Off-grid solar, using either rooftop or ground-mounted panels, with back-up batteries is a sensible approach for microgrids, as well as on-site power generation in many places around the world where there is no electricity service and building a centralized grid is unlikely. The Solar Electric Light Fund, for example, has used off-grid solar to bring light to 20 schools and power a water aerator at a fish farm in Haiti following the 2010 earthquake. The foundation, funded by energy company NRG, the Clinton Global Initiative and the Clinton Bush Haiti Fund, also has used solar to power the laptops, communications and drip irrigation systems for vegetable gardens.

SolarCity's pioneering efforts

The SolarCity installations will focus only on providing light with solar, using technology it's developed for the US market. Earlier this month, SolarCity introduced a combined solar-energy storage product built around lithium ion batteries made by electric vehicle maker Tesla Motors. Those batteries are coupled with power electronics and a cloud service that determines when it's most cost-effective to power a building with a battery. For a community building or school equipped with rooftop solar panels, the back-up battery can be substantially simpler and cheaper.

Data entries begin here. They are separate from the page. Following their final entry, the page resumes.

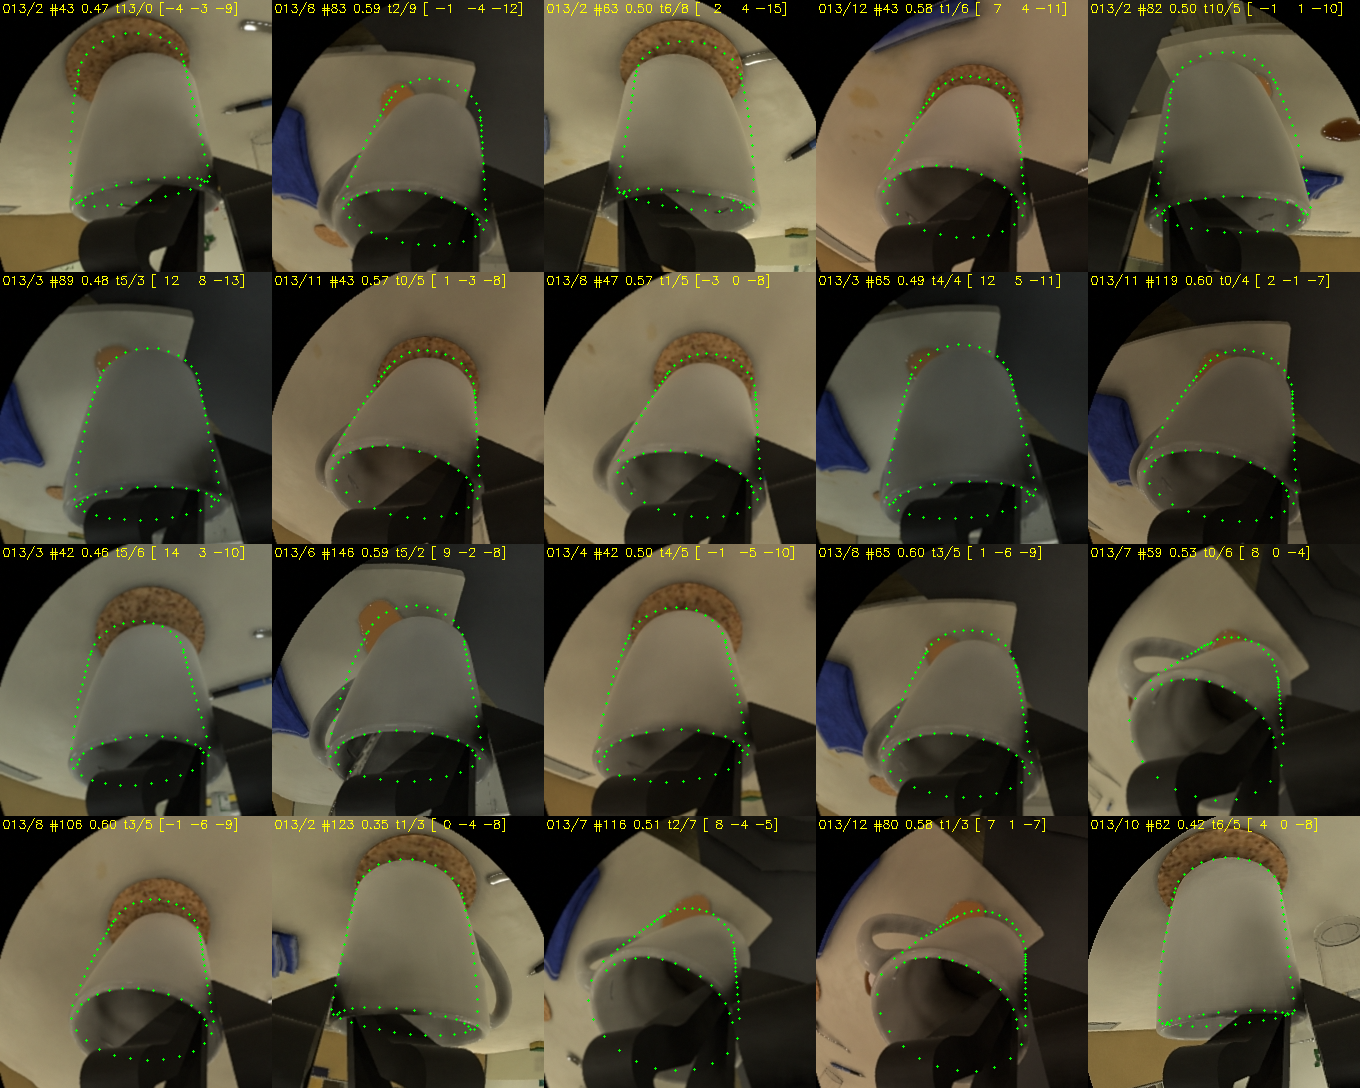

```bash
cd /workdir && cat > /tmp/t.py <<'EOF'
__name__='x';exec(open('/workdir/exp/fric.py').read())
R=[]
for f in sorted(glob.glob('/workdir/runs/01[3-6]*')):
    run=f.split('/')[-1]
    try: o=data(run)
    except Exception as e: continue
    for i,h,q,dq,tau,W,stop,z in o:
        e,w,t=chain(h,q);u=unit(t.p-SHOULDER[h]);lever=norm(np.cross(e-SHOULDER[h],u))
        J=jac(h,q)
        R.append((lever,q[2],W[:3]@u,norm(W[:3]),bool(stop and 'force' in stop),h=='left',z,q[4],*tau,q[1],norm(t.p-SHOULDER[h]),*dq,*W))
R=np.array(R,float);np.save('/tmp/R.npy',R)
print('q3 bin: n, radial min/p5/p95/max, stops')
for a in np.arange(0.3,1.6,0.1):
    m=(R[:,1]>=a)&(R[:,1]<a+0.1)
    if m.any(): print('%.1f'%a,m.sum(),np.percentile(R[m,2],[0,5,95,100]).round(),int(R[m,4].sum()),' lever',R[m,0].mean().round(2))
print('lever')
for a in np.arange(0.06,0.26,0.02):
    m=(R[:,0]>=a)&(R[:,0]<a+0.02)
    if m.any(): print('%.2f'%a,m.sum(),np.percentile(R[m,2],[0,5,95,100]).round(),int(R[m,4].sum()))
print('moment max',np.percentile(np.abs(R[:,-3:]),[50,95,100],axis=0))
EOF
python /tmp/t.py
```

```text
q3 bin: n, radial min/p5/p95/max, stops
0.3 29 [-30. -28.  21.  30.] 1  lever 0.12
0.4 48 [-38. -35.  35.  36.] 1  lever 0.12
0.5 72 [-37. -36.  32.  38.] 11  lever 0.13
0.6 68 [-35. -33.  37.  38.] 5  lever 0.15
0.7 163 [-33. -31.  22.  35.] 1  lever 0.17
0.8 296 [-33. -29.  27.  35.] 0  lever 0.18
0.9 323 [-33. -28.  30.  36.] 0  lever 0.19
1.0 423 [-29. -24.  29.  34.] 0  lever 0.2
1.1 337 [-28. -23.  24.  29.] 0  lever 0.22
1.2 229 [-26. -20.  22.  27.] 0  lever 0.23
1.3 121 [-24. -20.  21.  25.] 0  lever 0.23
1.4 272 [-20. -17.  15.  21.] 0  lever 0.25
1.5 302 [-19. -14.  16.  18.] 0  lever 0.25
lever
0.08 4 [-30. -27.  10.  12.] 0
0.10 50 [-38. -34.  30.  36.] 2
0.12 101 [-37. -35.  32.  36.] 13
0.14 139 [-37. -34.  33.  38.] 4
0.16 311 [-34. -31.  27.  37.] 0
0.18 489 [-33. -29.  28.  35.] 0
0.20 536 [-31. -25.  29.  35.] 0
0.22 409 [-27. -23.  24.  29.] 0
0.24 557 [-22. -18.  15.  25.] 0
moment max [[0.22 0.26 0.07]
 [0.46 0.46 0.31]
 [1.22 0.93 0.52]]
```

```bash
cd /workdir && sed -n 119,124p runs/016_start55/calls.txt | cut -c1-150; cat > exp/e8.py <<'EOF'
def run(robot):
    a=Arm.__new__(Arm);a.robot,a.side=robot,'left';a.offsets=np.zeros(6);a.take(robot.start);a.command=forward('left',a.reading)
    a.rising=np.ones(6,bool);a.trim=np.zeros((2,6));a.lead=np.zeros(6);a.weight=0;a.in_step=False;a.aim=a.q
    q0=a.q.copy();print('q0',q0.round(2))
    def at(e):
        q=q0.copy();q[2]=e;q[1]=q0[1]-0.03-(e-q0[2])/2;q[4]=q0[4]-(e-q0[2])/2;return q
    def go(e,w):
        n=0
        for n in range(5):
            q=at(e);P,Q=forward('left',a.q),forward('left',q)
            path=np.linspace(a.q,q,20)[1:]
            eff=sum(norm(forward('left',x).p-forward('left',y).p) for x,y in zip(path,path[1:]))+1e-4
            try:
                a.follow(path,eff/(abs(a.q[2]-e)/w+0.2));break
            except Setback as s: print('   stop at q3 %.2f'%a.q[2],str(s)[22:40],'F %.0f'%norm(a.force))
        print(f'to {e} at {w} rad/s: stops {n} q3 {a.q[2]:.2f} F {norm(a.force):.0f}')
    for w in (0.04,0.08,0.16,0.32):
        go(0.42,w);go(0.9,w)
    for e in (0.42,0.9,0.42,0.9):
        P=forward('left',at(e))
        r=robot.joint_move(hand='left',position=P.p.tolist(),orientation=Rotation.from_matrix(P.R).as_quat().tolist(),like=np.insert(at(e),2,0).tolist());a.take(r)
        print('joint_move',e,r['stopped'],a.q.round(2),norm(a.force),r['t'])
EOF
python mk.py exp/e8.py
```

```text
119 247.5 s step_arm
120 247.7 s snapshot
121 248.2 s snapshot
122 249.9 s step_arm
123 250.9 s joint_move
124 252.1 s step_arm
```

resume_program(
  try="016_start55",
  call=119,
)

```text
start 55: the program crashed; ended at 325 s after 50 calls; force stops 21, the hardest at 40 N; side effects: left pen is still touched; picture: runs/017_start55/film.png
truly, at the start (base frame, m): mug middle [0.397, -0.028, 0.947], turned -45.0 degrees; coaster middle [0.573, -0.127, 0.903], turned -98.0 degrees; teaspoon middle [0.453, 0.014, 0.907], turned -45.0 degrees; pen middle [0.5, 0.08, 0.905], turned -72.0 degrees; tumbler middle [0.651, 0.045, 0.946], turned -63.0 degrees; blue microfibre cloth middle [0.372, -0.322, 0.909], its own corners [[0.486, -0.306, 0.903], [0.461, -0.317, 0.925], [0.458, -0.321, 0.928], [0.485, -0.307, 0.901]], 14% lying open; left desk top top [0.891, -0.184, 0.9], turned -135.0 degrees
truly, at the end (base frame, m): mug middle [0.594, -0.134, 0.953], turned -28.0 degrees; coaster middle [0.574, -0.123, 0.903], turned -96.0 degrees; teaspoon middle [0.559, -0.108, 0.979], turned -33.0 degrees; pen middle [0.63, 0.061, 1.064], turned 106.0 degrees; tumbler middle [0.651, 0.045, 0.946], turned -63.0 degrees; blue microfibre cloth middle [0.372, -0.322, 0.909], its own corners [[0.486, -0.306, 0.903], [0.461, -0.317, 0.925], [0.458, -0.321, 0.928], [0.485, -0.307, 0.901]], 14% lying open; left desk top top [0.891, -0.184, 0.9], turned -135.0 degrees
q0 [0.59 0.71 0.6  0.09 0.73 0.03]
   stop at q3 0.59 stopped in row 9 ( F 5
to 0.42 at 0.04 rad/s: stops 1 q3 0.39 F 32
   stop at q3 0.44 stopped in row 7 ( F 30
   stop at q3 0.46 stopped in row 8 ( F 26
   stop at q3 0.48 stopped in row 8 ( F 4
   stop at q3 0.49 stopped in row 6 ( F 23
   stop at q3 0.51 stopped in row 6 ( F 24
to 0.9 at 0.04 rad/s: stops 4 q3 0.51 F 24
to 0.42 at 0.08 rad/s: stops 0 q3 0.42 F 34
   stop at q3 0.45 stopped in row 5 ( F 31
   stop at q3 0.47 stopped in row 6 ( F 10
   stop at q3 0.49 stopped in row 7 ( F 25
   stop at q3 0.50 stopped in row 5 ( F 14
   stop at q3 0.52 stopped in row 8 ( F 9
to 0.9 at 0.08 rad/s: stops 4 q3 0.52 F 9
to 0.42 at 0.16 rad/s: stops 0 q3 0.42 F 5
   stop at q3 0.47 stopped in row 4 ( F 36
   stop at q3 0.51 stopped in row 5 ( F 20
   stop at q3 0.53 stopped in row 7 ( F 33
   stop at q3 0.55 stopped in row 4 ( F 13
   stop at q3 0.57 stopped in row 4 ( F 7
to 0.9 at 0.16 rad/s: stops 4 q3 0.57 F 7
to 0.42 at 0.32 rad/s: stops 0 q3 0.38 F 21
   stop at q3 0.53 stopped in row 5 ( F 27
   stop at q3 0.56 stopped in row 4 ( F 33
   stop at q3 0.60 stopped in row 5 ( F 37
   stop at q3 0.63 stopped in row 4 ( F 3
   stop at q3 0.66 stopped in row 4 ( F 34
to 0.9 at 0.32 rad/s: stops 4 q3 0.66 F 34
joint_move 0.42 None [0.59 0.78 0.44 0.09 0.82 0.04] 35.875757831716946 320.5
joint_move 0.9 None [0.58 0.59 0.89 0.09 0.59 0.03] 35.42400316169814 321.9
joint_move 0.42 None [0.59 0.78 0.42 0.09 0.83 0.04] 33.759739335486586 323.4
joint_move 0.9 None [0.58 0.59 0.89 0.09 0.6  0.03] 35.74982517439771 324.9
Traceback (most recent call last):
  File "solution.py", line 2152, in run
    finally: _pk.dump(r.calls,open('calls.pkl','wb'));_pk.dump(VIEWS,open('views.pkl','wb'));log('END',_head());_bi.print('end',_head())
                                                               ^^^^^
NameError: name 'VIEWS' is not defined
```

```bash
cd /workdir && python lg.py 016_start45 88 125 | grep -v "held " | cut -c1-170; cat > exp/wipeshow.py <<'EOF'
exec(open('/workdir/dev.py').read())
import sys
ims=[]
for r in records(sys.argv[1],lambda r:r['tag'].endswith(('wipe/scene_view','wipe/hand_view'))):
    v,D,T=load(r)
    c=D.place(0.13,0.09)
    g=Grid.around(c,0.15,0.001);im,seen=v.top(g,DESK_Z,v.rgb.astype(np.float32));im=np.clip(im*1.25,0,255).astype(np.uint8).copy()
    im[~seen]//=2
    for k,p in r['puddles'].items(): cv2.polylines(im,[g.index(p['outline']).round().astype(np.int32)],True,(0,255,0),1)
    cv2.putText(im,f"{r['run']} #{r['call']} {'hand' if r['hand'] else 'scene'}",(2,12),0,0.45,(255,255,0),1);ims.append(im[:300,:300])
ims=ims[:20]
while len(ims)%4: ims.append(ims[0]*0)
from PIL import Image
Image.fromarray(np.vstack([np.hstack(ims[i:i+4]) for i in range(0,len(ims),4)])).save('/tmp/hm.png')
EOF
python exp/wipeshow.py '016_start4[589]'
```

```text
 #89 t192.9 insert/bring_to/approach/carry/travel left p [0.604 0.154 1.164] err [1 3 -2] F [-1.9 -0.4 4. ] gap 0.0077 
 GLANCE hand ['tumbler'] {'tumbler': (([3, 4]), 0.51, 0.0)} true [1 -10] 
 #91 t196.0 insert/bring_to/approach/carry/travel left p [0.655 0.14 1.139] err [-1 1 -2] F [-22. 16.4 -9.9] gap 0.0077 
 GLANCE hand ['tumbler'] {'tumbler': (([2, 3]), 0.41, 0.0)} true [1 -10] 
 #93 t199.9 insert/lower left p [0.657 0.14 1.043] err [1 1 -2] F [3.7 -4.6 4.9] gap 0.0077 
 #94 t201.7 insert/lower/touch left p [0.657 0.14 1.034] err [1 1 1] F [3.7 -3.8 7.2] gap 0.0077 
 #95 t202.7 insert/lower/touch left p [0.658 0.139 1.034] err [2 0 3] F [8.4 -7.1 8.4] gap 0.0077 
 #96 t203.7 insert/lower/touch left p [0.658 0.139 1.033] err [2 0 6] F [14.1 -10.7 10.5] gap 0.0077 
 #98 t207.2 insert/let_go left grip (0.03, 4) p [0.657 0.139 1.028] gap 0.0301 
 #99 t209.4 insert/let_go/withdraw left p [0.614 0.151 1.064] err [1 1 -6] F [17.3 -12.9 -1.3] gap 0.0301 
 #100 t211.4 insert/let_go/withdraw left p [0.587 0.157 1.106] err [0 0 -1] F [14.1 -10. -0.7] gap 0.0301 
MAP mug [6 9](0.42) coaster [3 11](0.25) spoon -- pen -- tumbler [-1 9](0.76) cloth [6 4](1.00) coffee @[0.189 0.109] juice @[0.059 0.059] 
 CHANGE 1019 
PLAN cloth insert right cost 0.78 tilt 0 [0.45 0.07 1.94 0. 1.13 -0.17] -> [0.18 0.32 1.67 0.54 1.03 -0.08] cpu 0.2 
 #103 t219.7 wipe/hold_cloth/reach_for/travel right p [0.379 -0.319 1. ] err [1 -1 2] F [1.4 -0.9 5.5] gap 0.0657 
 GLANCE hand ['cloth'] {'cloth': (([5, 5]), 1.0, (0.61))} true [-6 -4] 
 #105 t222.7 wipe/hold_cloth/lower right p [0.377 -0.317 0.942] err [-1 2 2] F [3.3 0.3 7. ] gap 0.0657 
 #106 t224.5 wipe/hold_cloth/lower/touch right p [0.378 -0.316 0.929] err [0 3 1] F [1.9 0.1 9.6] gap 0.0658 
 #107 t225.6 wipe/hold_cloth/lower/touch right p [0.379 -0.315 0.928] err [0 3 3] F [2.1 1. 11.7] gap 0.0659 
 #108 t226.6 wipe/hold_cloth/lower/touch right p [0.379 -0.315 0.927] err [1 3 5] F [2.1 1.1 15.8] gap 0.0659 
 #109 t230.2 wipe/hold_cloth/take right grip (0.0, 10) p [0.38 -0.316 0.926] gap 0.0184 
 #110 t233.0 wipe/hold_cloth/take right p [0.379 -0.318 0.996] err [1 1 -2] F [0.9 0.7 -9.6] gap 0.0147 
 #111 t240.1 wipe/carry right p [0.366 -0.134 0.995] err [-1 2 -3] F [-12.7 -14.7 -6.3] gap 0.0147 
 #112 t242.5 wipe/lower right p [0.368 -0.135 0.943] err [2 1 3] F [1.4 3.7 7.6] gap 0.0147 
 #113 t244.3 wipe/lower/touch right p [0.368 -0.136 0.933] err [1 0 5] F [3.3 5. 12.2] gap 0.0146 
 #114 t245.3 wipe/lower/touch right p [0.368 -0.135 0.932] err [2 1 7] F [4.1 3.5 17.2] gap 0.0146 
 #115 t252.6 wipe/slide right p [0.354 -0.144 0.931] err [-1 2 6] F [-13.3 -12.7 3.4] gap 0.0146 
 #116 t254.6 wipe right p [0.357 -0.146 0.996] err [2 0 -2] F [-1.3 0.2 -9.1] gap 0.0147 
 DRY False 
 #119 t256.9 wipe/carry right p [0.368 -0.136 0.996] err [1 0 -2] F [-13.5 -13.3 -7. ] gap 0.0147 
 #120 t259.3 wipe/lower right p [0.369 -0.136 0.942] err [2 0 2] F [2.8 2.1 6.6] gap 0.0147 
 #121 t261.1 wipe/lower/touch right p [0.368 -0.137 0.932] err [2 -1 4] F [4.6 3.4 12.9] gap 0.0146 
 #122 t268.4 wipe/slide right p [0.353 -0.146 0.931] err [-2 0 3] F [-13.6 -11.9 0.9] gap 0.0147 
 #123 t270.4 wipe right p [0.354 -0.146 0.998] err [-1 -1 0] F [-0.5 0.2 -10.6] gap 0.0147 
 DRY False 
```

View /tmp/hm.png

The Give Power Foundation can benefit SolarCity in its efforts to gain new customers in the US and enhance the corporate culture, said Hayes Barnard, SolarCity's chief revenue officer, in the video. SolarCity's revenue is growing rapidly by signing on solar customers in the United States, and through this foundation, it can bring the technology to other parts of the world. "I think the dream is to create a culture within a company that is all about growing and giving," Barnard said. "If you can do that ... I think that's really powerful."